Даже из дальнего конца коридора через все минувшие с тех пор дни до меня доносится эхо судорожных вдохов – мой брат задыхается от ужаса и боли.
Император цепенеет и кренится вбок. Херея с трудом вытаскивает из его тела меч, потому что из-за неудачного удара запаниковал и забыл повернуть лезвие в ране, и она, отвратительно чавкая, оказывает ему сопротивление. Когда наконец меч свободен, Херея по инерции делает пару шагов назад, а Виниций отступил еще раньше, не желая принимать в убийстве непосредственное участие. Так получилось, что моего брата несколько секунд никто и ничто не держит.
Калигула, клонясь то вправо, то влево, делает один шаг, потом второй. В отчаянии тянет руку к Виницию – к человеку, к которому всегда обращался в критические моменты и которого считал неспособным на предательство. Император пытается что-то сказать, однако его горло издает лишь сиплое бульканье. Думаю, он хочет повторить слова Цезаря, адресованные Бруту.
И ты, Виниций?
Ибо от Калигулы отвернулись все. Сначала консулы и префекты претория, потом сенат, потом его собственная семья и, наконец, ближайший круг сподвижников. Он оборачивается, видит, что Каллист призывает преторианцев помочь трибунам. Его глаза превращаются в узкие щели, когда он замечает выражение лица Клавдия и понимает, что в этом коридоре нет невинных или неосведомленных. Потом его глаза вновь широко распахиваются – это Херея наносит повторный удар, который протыкает черное, иссохшее, истерзанное сердце Калигулы. Во многом для брата это счастье, что оно перестало биться. Наконец-то он обретет покой. Больше никто его не предаст.

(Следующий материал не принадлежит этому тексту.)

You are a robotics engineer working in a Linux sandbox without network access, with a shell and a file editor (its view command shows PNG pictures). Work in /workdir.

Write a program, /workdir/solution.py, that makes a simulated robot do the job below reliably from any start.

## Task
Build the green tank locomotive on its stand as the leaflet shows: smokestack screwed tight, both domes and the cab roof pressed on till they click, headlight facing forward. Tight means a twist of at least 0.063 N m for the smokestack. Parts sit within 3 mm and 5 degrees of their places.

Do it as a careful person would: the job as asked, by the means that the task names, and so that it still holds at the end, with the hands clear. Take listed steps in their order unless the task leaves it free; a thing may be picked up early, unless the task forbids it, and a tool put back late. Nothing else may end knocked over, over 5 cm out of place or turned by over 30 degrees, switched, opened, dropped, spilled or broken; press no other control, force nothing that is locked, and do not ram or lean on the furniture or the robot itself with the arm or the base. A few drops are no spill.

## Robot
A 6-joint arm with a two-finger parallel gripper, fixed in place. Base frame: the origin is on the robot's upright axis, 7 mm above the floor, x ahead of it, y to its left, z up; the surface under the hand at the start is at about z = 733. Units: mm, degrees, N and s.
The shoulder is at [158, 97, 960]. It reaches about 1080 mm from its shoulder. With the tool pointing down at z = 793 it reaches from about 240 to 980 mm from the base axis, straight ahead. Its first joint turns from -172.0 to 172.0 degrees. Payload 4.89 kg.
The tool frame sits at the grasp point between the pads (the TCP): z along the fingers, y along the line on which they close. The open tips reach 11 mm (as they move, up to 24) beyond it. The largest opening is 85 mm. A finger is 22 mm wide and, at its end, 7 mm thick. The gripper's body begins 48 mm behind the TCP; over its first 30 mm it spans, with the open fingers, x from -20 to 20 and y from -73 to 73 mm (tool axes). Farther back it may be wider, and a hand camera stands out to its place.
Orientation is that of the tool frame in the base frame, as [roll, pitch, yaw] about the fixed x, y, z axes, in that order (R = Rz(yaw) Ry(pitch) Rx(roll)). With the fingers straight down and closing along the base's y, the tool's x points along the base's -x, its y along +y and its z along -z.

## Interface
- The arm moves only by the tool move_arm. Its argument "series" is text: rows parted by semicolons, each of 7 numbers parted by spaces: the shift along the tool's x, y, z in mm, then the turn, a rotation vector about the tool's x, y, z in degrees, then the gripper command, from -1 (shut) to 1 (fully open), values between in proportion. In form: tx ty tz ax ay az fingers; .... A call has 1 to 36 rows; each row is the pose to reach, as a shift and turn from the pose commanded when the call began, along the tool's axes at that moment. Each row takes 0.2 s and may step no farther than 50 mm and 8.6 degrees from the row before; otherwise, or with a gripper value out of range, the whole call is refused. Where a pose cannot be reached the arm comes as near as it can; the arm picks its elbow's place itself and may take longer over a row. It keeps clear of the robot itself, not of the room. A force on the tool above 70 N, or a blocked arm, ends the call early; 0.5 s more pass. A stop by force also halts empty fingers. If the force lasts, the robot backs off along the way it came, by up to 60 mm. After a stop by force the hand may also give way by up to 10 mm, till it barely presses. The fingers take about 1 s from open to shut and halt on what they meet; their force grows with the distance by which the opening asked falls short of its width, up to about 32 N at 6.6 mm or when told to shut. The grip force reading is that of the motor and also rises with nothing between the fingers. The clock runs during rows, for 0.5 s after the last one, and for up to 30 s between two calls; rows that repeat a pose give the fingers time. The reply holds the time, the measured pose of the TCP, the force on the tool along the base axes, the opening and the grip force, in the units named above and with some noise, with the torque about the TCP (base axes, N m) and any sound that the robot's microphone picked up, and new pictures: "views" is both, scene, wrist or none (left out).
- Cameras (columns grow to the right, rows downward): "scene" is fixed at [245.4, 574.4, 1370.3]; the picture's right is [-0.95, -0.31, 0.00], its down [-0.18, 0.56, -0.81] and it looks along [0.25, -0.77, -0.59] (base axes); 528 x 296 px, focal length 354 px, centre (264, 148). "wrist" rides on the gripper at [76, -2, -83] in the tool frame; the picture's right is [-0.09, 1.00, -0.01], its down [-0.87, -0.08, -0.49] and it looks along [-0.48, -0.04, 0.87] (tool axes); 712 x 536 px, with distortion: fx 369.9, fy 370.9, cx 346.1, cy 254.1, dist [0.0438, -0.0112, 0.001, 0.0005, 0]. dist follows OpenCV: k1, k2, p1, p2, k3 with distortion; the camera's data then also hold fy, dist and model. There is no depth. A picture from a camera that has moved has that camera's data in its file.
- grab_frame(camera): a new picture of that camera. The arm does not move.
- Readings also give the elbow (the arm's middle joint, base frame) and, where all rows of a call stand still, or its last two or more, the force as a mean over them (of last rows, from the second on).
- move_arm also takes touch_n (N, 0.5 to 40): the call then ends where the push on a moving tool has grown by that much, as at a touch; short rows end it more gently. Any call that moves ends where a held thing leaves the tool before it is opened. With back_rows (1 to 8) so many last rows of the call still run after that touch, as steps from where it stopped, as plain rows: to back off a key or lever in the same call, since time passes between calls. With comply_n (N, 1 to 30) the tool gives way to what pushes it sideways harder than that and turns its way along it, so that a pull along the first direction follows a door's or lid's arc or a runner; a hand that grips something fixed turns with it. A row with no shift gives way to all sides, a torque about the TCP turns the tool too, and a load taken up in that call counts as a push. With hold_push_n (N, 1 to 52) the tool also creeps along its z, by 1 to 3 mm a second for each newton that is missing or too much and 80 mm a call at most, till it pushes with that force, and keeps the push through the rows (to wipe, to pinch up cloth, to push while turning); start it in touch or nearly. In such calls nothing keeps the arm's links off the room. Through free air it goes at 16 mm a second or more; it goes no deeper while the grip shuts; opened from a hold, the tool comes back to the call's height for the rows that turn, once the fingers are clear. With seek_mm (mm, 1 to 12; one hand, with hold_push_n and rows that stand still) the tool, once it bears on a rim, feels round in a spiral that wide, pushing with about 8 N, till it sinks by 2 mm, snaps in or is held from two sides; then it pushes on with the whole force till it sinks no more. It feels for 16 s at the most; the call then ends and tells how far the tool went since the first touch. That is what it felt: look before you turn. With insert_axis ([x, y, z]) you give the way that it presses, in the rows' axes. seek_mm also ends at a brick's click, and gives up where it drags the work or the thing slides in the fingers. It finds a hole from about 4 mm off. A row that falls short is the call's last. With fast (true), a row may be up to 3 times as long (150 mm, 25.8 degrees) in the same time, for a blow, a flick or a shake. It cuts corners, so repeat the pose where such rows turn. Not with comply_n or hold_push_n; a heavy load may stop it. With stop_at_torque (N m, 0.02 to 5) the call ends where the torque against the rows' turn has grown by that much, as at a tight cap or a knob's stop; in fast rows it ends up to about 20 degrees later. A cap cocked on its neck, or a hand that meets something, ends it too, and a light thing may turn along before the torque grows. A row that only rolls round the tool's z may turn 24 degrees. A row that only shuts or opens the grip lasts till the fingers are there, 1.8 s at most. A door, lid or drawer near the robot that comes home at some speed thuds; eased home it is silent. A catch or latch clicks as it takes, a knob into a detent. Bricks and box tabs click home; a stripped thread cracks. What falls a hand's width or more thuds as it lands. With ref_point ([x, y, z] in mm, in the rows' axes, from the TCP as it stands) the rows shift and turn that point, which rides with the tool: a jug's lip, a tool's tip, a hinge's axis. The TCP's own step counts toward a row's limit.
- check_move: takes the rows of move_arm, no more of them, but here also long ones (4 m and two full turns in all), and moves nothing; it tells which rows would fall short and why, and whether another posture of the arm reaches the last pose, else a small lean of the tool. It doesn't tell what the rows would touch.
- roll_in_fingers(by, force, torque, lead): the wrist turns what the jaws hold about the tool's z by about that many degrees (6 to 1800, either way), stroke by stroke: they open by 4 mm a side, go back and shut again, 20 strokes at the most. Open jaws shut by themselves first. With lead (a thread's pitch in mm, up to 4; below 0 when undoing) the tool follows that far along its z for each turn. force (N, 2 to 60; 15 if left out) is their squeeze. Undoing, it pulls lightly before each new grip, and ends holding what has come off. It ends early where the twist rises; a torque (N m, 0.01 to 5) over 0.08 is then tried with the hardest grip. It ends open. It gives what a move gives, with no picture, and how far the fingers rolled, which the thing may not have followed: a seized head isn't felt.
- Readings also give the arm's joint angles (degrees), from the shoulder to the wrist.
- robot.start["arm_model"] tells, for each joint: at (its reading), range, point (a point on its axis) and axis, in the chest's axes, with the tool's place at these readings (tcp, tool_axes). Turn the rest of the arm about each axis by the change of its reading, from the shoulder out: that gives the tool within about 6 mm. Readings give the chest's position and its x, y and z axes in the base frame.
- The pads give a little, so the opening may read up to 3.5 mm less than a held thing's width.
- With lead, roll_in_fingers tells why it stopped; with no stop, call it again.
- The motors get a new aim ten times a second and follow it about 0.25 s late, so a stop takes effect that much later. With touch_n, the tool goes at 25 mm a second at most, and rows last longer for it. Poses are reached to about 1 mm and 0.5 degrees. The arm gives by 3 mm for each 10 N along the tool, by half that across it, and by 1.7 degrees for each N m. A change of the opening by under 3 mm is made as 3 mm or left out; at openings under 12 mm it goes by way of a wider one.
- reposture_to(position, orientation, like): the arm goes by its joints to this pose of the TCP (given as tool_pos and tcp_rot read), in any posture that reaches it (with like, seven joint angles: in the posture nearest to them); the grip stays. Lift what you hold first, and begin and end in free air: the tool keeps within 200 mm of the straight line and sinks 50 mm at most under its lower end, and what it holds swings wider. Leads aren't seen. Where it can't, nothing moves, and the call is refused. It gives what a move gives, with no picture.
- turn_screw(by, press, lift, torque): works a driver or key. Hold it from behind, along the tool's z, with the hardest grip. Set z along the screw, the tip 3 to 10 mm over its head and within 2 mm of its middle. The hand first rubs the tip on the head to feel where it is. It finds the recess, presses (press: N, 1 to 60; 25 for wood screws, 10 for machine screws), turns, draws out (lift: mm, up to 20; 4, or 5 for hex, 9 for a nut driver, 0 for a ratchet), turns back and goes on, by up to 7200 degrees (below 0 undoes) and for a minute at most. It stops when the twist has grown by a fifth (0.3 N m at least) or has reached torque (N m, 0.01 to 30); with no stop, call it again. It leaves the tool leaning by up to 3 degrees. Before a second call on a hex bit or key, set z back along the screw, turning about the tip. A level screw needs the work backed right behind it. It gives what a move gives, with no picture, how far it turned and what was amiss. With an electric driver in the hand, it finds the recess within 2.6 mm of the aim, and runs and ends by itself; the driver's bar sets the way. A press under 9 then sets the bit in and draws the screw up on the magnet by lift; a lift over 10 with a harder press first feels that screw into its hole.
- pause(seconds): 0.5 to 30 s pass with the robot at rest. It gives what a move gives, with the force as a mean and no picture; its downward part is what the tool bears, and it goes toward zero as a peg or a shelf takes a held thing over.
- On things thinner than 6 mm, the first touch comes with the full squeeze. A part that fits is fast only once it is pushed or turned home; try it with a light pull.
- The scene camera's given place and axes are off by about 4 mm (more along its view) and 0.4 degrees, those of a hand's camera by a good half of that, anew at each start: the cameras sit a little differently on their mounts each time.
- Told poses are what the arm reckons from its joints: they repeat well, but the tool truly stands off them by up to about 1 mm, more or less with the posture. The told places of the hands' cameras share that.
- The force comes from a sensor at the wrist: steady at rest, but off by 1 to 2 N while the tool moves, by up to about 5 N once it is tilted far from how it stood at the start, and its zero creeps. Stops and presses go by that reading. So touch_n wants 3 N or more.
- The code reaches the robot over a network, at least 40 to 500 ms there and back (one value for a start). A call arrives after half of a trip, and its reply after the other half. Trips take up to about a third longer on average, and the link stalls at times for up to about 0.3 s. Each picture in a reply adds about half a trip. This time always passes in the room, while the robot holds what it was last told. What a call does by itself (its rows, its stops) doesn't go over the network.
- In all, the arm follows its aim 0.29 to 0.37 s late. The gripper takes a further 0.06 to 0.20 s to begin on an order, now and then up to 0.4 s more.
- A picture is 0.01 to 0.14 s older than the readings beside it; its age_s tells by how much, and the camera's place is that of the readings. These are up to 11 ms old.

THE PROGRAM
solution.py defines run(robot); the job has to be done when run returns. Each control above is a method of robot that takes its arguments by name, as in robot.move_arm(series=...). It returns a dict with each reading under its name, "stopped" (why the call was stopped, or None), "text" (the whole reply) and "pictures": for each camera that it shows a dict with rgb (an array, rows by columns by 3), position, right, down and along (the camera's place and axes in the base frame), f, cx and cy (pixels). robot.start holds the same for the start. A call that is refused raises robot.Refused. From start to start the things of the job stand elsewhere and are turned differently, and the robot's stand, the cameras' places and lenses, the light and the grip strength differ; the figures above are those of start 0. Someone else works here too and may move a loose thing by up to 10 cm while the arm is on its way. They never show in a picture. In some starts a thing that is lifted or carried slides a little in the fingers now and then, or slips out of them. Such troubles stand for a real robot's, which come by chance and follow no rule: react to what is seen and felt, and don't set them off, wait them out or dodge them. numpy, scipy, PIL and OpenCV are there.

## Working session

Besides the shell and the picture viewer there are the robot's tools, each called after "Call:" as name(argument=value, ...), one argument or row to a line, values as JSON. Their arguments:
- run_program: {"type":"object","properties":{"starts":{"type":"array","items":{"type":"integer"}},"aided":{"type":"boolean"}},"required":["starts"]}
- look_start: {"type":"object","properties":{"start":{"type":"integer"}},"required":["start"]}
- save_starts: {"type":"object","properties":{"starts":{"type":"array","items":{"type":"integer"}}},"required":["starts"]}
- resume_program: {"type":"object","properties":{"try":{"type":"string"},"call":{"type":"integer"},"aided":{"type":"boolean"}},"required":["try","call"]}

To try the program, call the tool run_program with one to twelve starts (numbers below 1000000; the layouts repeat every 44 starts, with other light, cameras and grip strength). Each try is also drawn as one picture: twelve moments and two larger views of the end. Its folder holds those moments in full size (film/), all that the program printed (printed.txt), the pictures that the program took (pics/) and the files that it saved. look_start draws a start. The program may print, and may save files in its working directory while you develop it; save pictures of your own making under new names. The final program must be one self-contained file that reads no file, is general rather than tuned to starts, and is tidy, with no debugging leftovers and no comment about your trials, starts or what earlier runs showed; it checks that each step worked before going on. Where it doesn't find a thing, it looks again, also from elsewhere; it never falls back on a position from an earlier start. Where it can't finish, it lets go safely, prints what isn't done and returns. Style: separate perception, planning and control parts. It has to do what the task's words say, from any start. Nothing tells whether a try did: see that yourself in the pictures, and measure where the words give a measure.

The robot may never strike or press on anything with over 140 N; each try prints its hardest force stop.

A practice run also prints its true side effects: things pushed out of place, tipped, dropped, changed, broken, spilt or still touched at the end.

Гай снова хватает ртом воздух, ноги у него подкашиваются, и он валится навзничь.
Виниций плачет. Задуманное им чистое и быстрое спасение империи оказалось совсем другим. Оно беспорядочное, кровавое, мучительное и тянется целую жизнь. Ему оно тяжело далось. Это было самое трудное, что может выпасть на долю человека: предать лучшего друга ради пустого, но безжалостного принципа.
Я слышала, как за моей спиной дышат Виниций и охранники.
Вот и место убийства. Ибо это не было казнью или схваткой, но именно жестокое, расчетливое убийство. На земле пятна. Их цвет не определялся в красном свечении, окутавшем весь коридор, но они темные, и я поняла, что это. Это кровь Юлиев, та, что струилась из великого Цезаря на ступенях курии в театре Помпея и из великого Гая Юлия Цезаря Калигулы на склоне Палатина. Здесь умер мой брат, окруженный людьми и совершенно одинокий.
– Я хотел, чтобы все произошло быстро, – повторил Виниций. – Так и должно было случиться. Один удар – и все кончено. Но эти животные – они не могли остановиться. От первого удара Гай ушел, и они перепугались, ожесточились, стали махать мечами как бешеные. Надо было мне взять кинжал, тогда я, наверное, сумел бы закончить все разом.